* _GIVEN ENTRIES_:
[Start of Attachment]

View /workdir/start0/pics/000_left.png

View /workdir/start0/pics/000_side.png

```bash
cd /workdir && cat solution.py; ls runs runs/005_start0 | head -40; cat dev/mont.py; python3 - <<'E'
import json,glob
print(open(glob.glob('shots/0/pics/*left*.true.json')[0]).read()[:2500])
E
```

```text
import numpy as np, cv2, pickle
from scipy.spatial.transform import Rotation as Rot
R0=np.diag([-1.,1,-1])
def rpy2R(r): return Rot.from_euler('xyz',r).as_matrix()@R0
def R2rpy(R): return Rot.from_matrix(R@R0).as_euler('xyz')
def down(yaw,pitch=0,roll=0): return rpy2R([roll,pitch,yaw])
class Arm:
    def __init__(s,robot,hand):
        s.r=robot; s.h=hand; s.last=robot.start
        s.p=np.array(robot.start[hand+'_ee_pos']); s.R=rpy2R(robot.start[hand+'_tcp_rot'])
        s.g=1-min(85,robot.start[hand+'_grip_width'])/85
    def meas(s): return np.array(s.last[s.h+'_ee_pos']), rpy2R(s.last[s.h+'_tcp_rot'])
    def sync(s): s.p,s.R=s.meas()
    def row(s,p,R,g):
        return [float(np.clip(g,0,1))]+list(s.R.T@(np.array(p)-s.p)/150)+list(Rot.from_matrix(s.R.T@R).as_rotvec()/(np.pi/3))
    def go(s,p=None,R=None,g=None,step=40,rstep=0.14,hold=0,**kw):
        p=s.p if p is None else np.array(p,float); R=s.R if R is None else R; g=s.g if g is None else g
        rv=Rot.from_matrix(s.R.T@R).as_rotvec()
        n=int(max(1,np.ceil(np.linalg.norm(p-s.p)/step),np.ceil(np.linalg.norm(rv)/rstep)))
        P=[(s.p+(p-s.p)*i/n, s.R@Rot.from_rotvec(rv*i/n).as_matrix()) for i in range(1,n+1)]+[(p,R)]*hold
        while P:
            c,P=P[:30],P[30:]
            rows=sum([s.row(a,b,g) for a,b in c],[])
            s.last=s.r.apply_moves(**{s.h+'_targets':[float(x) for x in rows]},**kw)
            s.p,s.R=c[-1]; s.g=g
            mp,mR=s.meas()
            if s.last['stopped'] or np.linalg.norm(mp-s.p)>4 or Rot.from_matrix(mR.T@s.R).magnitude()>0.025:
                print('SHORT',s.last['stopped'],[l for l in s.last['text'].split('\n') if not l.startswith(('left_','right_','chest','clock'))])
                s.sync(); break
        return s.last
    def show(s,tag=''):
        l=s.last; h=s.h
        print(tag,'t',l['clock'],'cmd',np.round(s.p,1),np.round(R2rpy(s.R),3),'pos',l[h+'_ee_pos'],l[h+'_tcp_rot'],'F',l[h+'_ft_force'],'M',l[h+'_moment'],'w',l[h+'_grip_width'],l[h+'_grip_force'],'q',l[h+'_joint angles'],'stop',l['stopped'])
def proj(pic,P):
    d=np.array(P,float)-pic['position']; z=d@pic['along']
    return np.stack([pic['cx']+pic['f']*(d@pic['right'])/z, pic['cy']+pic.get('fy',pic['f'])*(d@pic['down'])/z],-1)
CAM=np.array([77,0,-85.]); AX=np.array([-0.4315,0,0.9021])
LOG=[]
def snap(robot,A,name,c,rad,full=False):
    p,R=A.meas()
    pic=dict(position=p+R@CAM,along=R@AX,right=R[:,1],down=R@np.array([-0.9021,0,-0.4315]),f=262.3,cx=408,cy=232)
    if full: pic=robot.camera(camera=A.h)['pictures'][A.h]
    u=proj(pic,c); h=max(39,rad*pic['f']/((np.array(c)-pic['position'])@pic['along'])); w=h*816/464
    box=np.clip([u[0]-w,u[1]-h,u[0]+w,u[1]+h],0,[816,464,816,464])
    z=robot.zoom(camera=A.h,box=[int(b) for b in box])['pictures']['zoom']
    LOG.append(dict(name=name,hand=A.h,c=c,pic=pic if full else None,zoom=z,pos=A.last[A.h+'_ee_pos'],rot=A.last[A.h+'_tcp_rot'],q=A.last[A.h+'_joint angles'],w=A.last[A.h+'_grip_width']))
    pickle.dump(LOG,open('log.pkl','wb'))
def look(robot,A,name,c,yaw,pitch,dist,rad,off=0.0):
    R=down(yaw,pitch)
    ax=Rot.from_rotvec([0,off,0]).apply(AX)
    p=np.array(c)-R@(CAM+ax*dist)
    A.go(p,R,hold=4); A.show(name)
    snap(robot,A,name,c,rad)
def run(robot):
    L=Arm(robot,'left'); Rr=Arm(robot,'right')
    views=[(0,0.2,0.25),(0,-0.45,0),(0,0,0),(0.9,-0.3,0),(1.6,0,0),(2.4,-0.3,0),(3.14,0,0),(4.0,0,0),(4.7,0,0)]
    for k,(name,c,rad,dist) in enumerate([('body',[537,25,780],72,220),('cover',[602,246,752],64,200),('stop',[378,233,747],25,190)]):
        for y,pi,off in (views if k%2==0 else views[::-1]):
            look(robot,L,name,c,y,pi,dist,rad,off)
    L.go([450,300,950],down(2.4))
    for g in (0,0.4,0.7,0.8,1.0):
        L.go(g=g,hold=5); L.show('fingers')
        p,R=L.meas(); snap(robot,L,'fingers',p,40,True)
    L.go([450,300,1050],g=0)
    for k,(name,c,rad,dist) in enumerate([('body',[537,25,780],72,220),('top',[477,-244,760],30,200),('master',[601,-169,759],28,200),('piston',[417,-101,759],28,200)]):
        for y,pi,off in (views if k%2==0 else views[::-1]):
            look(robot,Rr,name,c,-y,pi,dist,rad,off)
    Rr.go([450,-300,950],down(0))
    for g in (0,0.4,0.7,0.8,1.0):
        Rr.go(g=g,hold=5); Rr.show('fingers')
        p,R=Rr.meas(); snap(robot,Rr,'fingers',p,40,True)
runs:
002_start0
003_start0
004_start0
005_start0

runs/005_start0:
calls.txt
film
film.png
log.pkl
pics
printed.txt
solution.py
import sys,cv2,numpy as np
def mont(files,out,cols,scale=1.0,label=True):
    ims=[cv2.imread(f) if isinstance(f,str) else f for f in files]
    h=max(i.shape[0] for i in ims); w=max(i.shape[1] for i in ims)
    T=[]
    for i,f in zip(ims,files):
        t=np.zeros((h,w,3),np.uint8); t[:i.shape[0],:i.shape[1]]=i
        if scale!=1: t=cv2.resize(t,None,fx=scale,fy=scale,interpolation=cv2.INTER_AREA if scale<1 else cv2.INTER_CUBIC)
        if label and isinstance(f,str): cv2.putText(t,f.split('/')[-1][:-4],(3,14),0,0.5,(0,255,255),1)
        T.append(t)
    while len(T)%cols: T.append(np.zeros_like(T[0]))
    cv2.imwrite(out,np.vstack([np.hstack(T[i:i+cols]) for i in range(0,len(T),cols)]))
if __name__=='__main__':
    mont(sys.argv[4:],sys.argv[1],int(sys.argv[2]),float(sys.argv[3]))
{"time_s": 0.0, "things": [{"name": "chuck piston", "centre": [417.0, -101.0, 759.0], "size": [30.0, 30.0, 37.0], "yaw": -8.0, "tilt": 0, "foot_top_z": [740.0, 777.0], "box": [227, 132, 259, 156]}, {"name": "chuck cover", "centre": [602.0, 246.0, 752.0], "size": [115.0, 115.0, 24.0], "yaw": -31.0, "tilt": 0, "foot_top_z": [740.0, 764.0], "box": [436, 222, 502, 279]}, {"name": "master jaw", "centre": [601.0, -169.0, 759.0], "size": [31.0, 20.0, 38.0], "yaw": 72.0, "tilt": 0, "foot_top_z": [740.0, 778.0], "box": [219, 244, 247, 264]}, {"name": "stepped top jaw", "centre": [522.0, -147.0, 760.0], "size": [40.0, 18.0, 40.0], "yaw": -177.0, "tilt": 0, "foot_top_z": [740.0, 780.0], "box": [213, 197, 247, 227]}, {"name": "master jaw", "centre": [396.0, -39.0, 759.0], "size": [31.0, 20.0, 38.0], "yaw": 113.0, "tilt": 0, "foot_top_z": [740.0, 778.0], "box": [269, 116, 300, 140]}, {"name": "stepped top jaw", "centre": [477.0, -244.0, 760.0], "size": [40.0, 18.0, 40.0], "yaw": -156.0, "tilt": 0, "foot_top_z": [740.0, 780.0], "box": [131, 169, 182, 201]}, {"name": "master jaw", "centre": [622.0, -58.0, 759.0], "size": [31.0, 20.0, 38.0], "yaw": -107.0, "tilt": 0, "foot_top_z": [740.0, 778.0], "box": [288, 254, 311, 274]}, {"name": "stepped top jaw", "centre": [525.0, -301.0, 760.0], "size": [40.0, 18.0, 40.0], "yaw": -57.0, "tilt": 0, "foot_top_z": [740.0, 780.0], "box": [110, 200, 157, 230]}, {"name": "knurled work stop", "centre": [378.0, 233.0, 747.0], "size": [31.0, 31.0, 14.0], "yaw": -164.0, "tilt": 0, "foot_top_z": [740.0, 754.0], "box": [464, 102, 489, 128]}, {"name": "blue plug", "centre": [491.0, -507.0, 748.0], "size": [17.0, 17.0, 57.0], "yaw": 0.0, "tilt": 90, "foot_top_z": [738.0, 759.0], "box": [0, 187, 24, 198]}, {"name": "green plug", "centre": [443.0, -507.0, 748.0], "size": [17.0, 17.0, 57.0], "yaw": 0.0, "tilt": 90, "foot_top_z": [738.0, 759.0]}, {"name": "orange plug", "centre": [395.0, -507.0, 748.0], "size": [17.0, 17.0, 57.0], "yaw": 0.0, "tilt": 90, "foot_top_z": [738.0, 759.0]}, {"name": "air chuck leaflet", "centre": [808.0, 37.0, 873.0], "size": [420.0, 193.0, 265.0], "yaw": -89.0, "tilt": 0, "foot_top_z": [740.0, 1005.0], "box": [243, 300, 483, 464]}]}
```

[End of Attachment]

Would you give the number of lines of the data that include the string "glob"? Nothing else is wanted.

2